Right, so we're working on a Web-based application that's very heavy on JS, jQuery, all sorts of client-side tech. Nothing is installed on the user's machine, aside from Chrome. (Yes, we support only Chrome at this time, but it's a commercial application for a specific market.)

By far, the primary facility in the application involves loading and rendering HTML documents, as well as doing lots of client-side DOM manipulation. However, at least in the past, Chrome would totally lock up on a large document until it could load and render the entire thing. We're still assuming that that can happen, but we'd be ecstatic if this were no longer the case.
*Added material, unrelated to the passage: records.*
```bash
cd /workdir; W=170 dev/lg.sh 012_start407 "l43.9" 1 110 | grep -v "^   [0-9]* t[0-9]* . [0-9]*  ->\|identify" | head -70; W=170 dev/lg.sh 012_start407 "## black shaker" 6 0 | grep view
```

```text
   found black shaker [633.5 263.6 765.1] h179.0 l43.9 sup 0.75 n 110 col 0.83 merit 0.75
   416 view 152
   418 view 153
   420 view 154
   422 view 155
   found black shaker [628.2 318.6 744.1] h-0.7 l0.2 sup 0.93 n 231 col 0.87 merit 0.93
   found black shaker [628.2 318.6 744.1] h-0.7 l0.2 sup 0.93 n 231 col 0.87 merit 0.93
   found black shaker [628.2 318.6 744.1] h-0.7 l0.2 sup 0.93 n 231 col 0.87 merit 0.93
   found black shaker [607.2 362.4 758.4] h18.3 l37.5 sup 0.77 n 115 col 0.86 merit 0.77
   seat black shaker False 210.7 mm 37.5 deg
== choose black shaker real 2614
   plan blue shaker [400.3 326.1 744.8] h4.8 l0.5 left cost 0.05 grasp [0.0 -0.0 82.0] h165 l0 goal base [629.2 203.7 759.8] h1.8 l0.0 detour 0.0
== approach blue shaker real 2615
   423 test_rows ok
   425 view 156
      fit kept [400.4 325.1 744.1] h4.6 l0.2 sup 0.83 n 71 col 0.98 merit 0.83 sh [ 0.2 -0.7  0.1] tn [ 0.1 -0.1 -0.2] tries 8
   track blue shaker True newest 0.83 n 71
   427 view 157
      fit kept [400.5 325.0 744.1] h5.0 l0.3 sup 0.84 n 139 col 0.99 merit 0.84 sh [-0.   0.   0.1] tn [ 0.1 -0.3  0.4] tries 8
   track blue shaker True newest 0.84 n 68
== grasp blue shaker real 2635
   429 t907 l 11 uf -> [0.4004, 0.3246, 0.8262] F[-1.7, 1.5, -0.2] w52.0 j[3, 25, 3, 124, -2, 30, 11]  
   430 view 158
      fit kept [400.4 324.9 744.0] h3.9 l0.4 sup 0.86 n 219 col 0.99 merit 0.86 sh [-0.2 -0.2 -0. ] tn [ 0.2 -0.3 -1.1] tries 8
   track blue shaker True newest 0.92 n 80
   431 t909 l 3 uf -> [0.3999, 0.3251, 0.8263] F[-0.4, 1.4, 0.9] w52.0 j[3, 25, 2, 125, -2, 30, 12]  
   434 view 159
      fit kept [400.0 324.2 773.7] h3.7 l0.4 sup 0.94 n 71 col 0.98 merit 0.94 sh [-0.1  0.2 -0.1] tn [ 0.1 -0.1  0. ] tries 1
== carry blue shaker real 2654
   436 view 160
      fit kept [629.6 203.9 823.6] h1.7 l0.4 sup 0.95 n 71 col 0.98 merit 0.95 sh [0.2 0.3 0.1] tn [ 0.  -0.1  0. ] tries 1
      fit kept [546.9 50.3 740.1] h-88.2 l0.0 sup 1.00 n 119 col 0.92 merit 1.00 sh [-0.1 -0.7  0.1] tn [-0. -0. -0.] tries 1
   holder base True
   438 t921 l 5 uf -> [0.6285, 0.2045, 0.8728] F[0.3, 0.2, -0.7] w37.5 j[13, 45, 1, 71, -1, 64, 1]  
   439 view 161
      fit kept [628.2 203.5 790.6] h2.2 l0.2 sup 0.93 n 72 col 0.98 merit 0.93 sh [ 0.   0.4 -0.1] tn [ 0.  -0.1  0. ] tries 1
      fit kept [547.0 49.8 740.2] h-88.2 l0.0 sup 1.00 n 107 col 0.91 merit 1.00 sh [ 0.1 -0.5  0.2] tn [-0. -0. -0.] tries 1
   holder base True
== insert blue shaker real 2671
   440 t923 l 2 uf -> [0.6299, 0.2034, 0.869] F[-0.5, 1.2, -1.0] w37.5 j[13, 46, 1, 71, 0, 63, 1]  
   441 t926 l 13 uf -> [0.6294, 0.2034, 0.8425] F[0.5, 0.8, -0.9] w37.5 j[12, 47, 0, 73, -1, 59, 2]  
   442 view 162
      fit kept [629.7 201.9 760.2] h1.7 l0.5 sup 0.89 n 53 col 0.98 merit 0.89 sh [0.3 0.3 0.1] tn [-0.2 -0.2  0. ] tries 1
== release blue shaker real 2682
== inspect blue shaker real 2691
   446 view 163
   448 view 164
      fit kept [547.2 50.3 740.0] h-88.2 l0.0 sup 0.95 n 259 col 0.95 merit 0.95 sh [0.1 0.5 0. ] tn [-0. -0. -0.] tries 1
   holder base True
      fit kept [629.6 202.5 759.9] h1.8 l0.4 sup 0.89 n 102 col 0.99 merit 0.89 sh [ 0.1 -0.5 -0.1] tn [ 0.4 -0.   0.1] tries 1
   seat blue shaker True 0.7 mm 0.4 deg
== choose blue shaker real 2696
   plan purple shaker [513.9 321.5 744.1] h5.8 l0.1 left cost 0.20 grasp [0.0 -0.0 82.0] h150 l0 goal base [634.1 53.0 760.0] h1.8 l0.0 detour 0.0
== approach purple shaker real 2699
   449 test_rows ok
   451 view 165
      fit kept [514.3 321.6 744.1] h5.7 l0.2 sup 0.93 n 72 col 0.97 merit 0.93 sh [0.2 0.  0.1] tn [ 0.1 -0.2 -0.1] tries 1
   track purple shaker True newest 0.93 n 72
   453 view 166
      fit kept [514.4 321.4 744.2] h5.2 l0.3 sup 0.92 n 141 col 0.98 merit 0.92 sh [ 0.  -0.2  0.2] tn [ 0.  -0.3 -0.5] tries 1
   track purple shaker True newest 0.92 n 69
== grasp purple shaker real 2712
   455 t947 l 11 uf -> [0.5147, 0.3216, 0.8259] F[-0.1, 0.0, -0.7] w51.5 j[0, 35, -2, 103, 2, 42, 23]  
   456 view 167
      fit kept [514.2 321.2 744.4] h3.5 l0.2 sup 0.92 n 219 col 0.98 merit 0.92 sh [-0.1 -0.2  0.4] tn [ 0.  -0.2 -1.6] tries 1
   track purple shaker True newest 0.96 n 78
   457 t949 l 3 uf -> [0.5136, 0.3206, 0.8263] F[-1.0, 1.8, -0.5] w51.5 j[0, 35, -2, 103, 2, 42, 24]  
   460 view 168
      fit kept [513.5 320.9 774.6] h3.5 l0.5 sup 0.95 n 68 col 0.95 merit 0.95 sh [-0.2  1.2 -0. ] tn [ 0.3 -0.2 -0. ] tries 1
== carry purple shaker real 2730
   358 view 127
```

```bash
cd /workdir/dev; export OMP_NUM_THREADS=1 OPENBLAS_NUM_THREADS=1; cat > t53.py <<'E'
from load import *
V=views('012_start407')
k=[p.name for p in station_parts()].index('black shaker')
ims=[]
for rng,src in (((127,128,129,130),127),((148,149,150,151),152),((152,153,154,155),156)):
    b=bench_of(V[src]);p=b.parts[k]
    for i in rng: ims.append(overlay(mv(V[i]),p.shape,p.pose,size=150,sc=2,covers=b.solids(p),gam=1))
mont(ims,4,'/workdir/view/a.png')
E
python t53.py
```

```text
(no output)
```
To work around this problem, we implemented caching of individual pages using HTML 5 session storage. That is, whenever the user opened a document in our application, the first x number of pages (separate HTML documents, really) would be fetched, rendered and session-stored. While the user was looking at that first set of pages, all subsequent pages would be fetched and session-stored within a background task of sorts, so that whenever the user went to a given page, the browser displayed it far more quickly than if we fetched it on demand from the server.

It used to be that Chrome allowed unlimited session storage. Very recently, however, Chrome implemented a session storage limit of 10MB per domain, which really only allows us to cache about 17 pages of one file, total.

Would anyone have thoughts on how to get around this jam? Does anyone have experience with IndexedDB or any other related things?

cdru
Go Colts
MVM
join:2003-05-14
Fort Wayne, IN

cdru

MVM

said by fukitol:

It used to be that Chrome allowed unlimited session storage. Very recently, however, Chrome implemented a session storage limit of 10MB per domain, which really only allows us to cache about 17 pages of one file, total.

Are you sure about that limit? According to Google's developer's guide it's unlimited up to available system resources. Perhaps your particular test bed doesn't have appropriate storage?